Joule’s findings resulted in his development of the mechanical theory of heat and Joule’s law, which quantitatively describes the rate at which heat energy is produced from electric energy by the resistance in a circuit. Initially many 19th century scientists were skeptical of Joule’s work, but his efforts proved fundamental to the modern understanding of thermodynamics. The SI unit of work, the joule, was named in honor of his significant scientific contributions.
A native of England, Joule was born on December 24, 1818, in Salford, Lancashire. His family was quite wealthy due to the success of the family brewery business. As a teenager, Joule began studying with the renowned chemist John Dalton at the University of Manchester, but a sudden change for the worse in Dalton’s health prematurely ended the tutelage. Despite their short time together, Dalton’s emphasis on quantitative experiments had a lasting effect on Joule’s scientific techniques. Joule continued his education under the guidance of John Davis, who co-founded the Royal Victoria Gallery for the Encouragement and Illustration of Practical Science.
Joule’s earliest interests in science concerned electromagnetic engines and their strength and weaknesses as compared to steam engines. His involvement with the family brewery helped direct his attention to this area because more efficient engines could substantially improve the profitability of the business. Joule’s first published paper was “Description of an electro-magnetic engine”, which appeared in 1838 in Annals of Electricity. Displeased by his discovery that steam engines appeared to be much better at work production than the electromagnetic engines available at the time, he embarked on an experimental journey in which he tried to improve the performance of the electromagnetic engine by varying the arrangement of iron in the device.
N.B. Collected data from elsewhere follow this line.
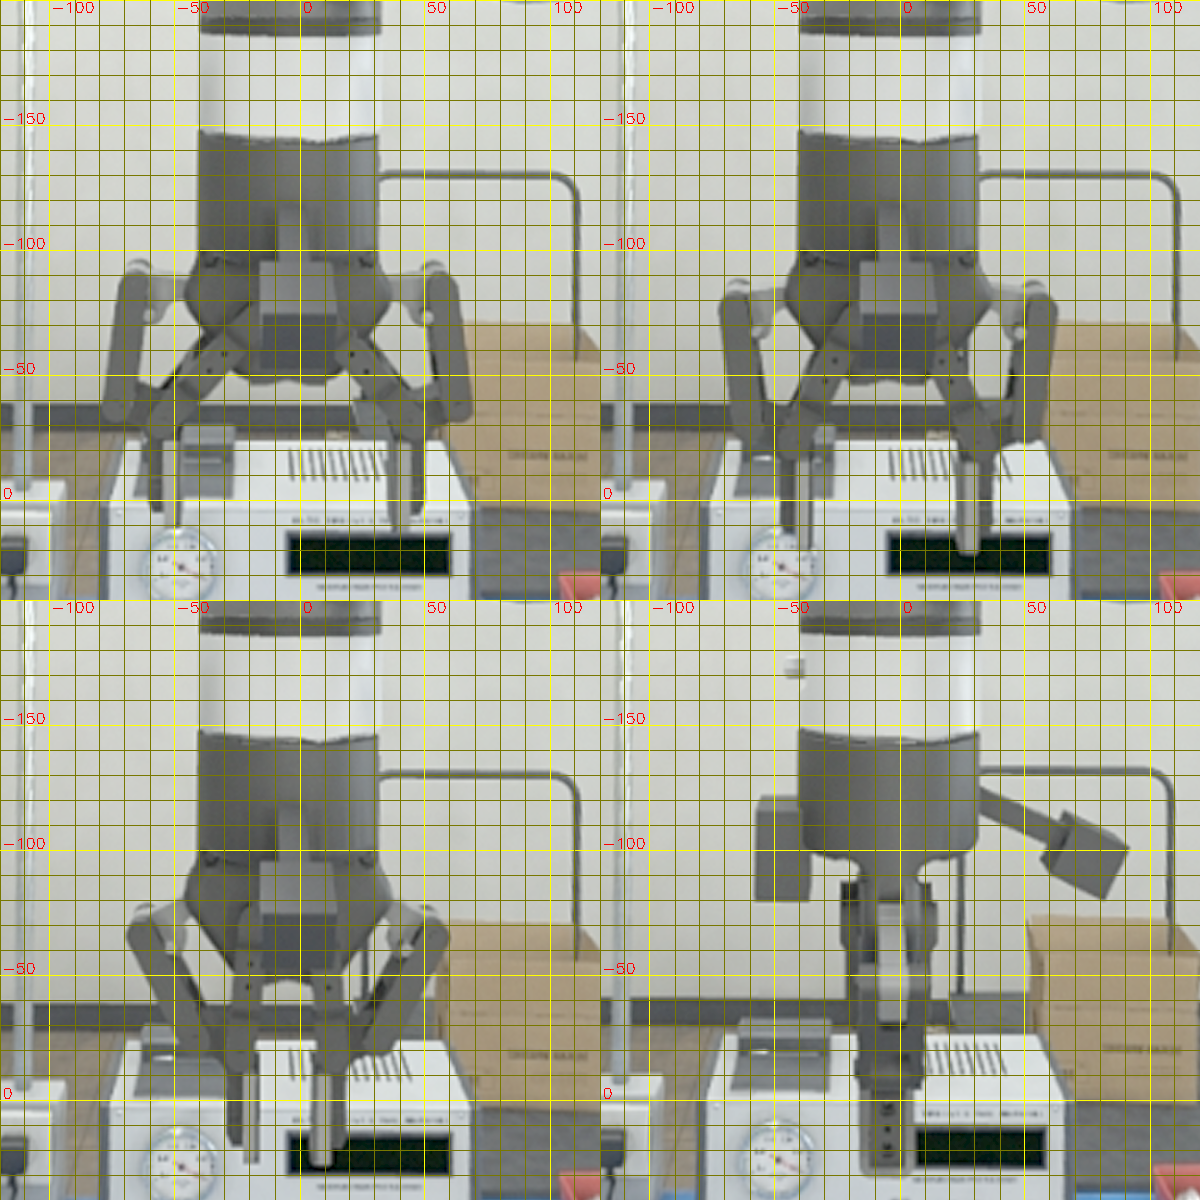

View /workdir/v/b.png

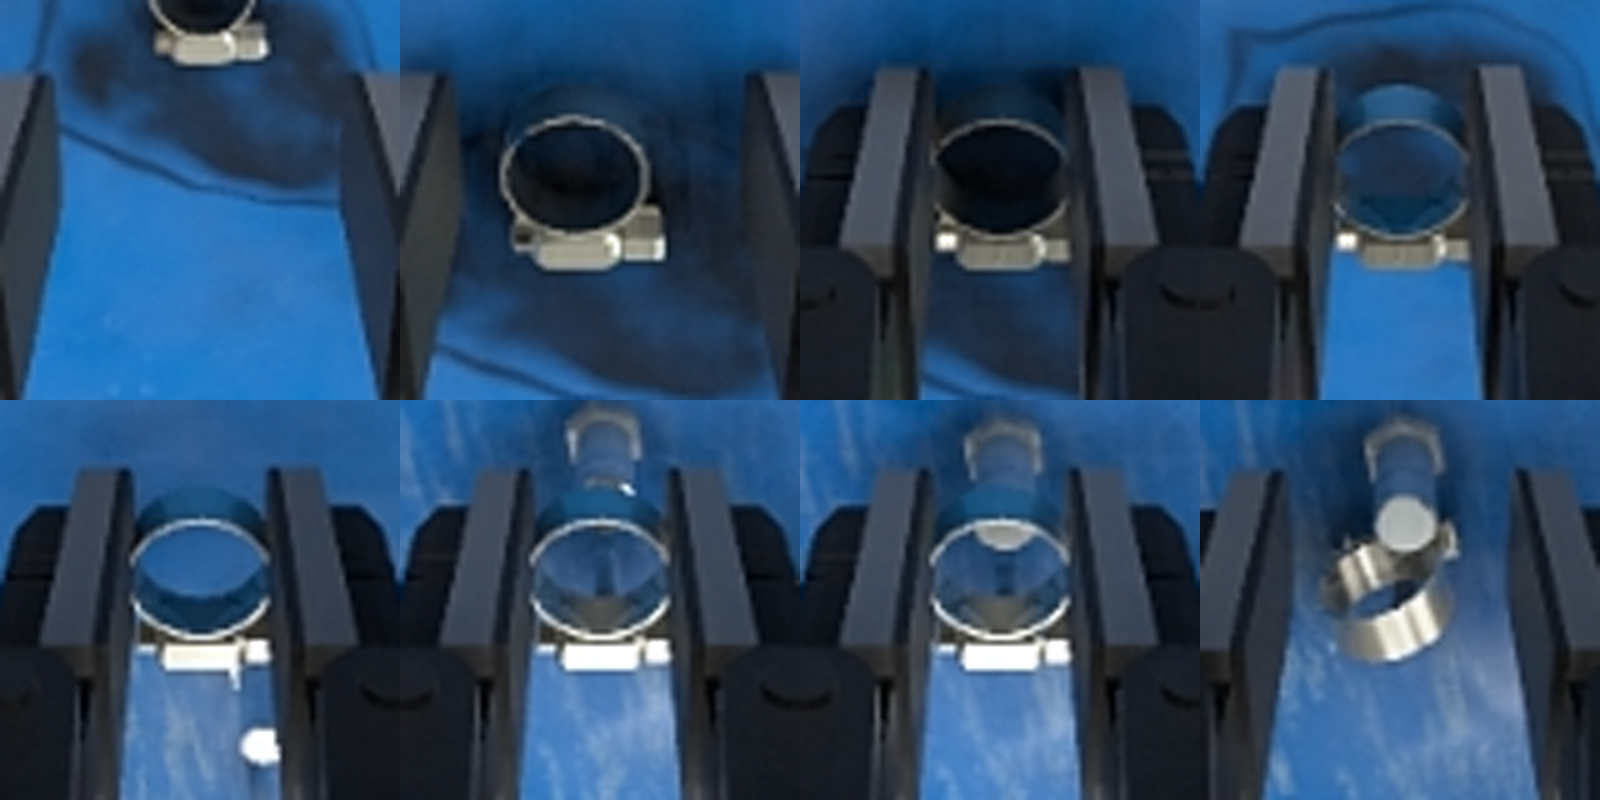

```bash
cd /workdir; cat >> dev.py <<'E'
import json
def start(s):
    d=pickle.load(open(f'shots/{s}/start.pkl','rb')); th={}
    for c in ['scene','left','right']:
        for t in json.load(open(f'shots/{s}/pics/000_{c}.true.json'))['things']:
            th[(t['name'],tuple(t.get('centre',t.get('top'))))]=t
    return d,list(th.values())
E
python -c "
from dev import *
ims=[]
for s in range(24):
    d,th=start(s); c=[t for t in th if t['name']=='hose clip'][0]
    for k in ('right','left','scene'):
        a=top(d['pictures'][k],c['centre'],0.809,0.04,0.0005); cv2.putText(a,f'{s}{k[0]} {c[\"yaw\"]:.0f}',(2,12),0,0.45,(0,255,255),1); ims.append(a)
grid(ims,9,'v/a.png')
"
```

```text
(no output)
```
Joule’s dedication to experimentation eventually led to his formulation of the law that now bears his name in 1840. According to Joule’s law, the heat generated in an electric wire is proportional to the current squared multiplied by the resistance. The law is often written as P=I2R, where P equals power loss, I is the current in amperes, and R is the resistance given in ohms. Joule included the law within the treatise “On the Production of Heat by Voltaic Electricity”, which was published in abbreviated form in the Proceedings of the Royal Society. However, the youth of its author and the perception of others that he was merely a hobbyist prevented many members of the Society from immediately realizing the importance of Joule’s work.
The cool reception he received did not deter Joule, who forged ahead with additional experiments involving electricity and heat. Soon after, he began giving lectures at the Royal Victoria Gallery, and by 1843 began publicly speculating on the convertibility of energy. That same year he published his early calculations on the amount of work needed to generate a unit of heat that he termed the mechanical equivalent of heat. Over the course of his career, Joule continually improved his methods of determining the mechanical equivalent of heat and repeatedly refined the value of the unit. His final calculation for the unit was about 772 foot pound force, that is, according to Joule, the heat required to raise the temperature of one pound of water a single degree Fahrenheit was equivalent to (and convertible into) a mechanical force that could lift approximately 772 pounds one foot high.
In the late 1840s, Joule wed Amelia Grimes. Not long after, Joule’s contemporaries became somewhat more receptive of his work, largely due to his acquaintance and collaboration with William Thomson, later better known as Lord Kelvin. Thomson, who had witnessed one of Joule’s lectures to the British Association for the Advancement of Science, was very interested in his thermodynamic experiments. Yet he was also concerned with their apparent conflict with the then widely accepted caloric theory originally proposed by Antoine Lavoisier, which stated that heat existed as a type of fluid that flowed from warmer to cooler bodies. Correspondence between Joule and Thomson over the course of many years, as well as additional experiments (some suggested by Thomson) and refinements in technique, eventually led Thomson to support fully Joule’s mechanical theory of heat. Their association with one another also resulted in the discovery of the Joule-Thomson effect, a phenomenon in which a gas allowed to expand freely experiences a change in temperature. The Joule-Thomson effect laid the foundation for the emergence of the refrigeration business.
During the latter part of his career, Joule received much of the attention and accolades withheld from him in his earlier years. In 1850, following his publication of one of his most consistent calculations of the mechanical equivalent of heat, Joule became a fellow of the Royal Society, from which he received the Royal Medal in 1852 and the Copley Medal in 1870. Various institutions of higher learning, including Trinity College Dublin, University of Oxford and University of Edinburgh, also awarded him with honorary degrees, and the Royal Society of Arts bestowed to him the Albert Medal (1880).
Nevertheless, some controversy surrounded the priority of Joule’s thermodynamic work. A German physicist, Julius Robert von Mayer, claimed that he proposed the equivalency of heat and work at least a year before Joule announced his mechanical theory of heat. In order to help resolve the issue with as little enmity as possible, Joule eventually conceded Mayer’s claim for earlier development of the theory while asserting his own priority in experimentally confirming the theory. Despite the concession, however, most publications have since given primary recognition to Joule, who passed away at his home on October 11, 1889.